Former South African Special Forces commander Wynand du Toit, like another famous POW, South Vietnam’s Colonel Vo Dai Ton (“Reminder of communist tyranny from a good man”, News Weekly, September 10, 2016), was imprisoned by the communists during the Cold War and subsequently turned wordsmith.
Wynand du Toit
South Africans were engaged in the Cold War in Angola on a limited scale from 1975, to prevent problems in South-West Africa (SWA, now Namibia), a territory then controlled by the Republic of South Africa. The South Africans feared that the Marxist Angolan state, with USSR and Cuban help, would encourage insurgents in SWA. If SWA became inflamed with communist insurrections and foreign troop penetration, then incursions across the Orange River would duly follow into South Africa.
Du Toit was recently in Perth promoting his books. To his first book he gave the title, Judas Goat, because he believes that the mission that forms its subject was betrayed from within.
In May 1985, a nine-man Special Forces team landed on a beach in the oil-rich province of Cabinda, Angola. Their mission was to blow up six massive oil storage tanks. In the firefight that ensued, two South Africa soldiers were killed and Captain du Toit was captured. Indeed he was lucky to survive: after being wounded, he was deliberately shot in the neck by a soldier of the Forças Armadas Populares de Libertação de Angola (FAPLA, Angolan Marxists).
“It should have been easy: get in, blow them up and get out by submarine. Instead, I spent over 800 days in captivity.”
His captors told him: “Your government told us you were coming.”
Du Toit knew the operation was a Department of Foreign Affairs project, rather than being run by Defence. And he had been concerned that his team was landed 21 kilometres from the installation and that he was told specifically where to take cover by the chief of the SADF, General Constand Viljoen. Moreover, he was threatened with removal as leader if he did not follow those instructions.
Instead of having current photos of the oil installations he had none. He found out years later that the photos had gone missing prior to the operation.
It was the small South African Defence Force (SADF) presence in Angola that prevented the Marxists of the South West African People’s Organisation (SWAPO) from marching to the South-West African capital Windhoek and on to and across the Orange River in northwest South Africa.

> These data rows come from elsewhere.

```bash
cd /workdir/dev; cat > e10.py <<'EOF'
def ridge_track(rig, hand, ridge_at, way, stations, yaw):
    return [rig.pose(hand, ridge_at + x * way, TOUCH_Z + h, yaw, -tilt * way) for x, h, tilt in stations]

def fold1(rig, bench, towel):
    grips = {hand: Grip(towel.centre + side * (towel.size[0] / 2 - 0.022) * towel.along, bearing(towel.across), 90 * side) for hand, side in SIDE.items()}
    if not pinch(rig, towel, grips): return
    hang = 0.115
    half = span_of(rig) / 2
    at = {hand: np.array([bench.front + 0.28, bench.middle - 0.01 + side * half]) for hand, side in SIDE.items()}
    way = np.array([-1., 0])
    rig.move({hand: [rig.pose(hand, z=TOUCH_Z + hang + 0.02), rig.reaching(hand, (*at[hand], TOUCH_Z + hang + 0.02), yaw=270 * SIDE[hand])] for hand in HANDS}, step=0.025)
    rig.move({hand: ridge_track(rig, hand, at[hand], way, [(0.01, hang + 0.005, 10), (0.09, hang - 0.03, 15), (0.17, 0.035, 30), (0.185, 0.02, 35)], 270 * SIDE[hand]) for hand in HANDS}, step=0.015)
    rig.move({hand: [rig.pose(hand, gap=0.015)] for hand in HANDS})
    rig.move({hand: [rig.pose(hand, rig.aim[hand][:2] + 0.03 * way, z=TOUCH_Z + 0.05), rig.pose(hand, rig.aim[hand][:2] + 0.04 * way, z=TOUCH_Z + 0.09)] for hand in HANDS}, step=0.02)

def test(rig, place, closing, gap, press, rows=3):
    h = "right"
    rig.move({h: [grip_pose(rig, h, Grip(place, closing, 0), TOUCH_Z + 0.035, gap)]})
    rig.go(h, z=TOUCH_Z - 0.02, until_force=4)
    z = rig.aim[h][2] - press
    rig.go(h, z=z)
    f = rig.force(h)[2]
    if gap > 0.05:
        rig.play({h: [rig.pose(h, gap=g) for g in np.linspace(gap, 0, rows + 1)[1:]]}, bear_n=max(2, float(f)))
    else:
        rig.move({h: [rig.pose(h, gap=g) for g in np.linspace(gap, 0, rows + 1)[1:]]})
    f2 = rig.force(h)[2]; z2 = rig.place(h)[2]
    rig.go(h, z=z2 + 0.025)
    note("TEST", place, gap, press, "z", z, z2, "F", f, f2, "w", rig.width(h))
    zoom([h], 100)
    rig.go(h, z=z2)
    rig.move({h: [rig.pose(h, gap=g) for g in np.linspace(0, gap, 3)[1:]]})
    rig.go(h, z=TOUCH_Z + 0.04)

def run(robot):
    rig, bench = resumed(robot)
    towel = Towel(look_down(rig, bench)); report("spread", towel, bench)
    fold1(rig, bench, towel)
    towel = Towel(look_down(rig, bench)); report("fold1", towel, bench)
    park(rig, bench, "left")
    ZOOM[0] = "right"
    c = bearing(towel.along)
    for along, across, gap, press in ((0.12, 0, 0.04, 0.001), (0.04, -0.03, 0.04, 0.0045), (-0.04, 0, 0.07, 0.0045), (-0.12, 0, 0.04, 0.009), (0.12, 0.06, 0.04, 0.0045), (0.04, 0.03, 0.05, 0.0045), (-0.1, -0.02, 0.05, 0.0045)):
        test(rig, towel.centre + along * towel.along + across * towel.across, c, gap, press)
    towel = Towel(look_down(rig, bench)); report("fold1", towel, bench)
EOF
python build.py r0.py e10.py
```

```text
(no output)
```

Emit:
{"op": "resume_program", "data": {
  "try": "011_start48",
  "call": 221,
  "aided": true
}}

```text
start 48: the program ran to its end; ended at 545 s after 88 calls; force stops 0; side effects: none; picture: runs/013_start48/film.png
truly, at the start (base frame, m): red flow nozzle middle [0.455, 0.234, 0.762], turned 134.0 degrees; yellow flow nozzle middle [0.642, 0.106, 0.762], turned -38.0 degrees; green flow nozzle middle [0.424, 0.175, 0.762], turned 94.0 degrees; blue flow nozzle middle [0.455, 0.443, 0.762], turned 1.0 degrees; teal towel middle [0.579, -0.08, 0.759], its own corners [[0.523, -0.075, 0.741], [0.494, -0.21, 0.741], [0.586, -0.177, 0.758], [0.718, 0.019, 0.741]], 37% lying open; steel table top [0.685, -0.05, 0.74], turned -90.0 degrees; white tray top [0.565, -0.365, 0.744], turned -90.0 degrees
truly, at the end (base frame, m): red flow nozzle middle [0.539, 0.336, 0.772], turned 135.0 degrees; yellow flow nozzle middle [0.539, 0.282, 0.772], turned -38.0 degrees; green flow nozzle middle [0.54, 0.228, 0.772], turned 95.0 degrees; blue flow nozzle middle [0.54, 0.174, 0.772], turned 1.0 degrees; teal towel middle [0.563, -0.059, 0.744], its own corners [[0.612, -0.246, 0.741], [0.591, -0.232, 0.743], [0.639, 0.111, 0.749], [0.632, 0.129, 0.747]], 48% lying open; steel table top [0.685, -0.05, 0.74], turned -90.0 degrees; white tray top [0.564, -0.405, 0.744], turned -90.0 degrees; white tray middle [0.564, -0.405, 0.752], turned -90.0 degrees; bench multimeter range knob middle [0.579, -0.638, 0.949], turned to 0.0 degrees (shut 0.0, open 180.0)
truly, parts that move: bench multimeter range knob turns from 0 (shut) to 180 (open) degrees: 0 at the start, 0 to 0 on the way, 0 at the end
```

That didn’t stop American politician Rev Jesse Jackson, from a disgraceful attack on the prisoner, who was a U.S. ally in the Cold War, no matter how much Jackson may have disliked that fact. In fact it was the Cubans who were the invaders on African soil, unlike the South Africans who were engaged in forward defence to safeguard their soil.
Yet for two hours, Jackson and his press poodles berated du Toit with political questions about how racist and fascist the South Africans were.
Jackson simply demeaned himself, while du Toit’s conduct was impeccable. Indeed, he was reminiscent of Colonel Vo, who, after being coached in what to say by his captors, was paraded before the media, in 1982, by the communist Vietnam regime but simply refused to denigrate the United States or its allies.
Both men show how lonely being a political prisoner can be and how writing became an escape from deprivation.
The former SADF officer would not have shed a tear at the recent death of Pik Botha, the South African foreign minister at the time of the Cabinda mission.
Du Toit makes clear in many places in his book the feelings of betrayal that he had for the former foreign minister. However, Wynand du Toit and the serving men of the SADF have nothing to reproach themselves over. They simply deserve, and have, respect for holding the line in the Cold War.
Despite the jaundiced opinion from Western liberals and Marxists, South Africa did not start the war in Angola. But, in a sense, du Toit’s feelings of abandonment is a microcosm of the treatment that his nation received in the long conflict.
From small beginnings as an essentially police operation in August 1966, the conflict escalated over the following 23 years to include the SADF, three factional Angolan forces, and the USSR and Cuba; with some 55,000 Cuban soldiers involved at the end.
Some four U.S. administrations were also engaged: those of Ford, Carter, Reagan and Bush snr, with the South Africans being their proxy in the long-running Cold War engagement.
The Cubans intervened on one side in a three cornered dispute and were never there at the invitation of an established Angolan government but rather as opportunists as the U.S. had been weakened by the Watergate trauma and resignation of President Richard Nixon in August 1974.
The subsequent failure of a craven Democratic Congress, plus the Ford and Carter administrations, to deal with the problem led to a protracted struggle because South Africa, rightly, was not prepared to allow communist interlopers to threaten its territory (South-West Africa) with the concomitant potential to then mount incursions into South Africa itself.
The war eventually finished with a treaty, signed at the end of 1988.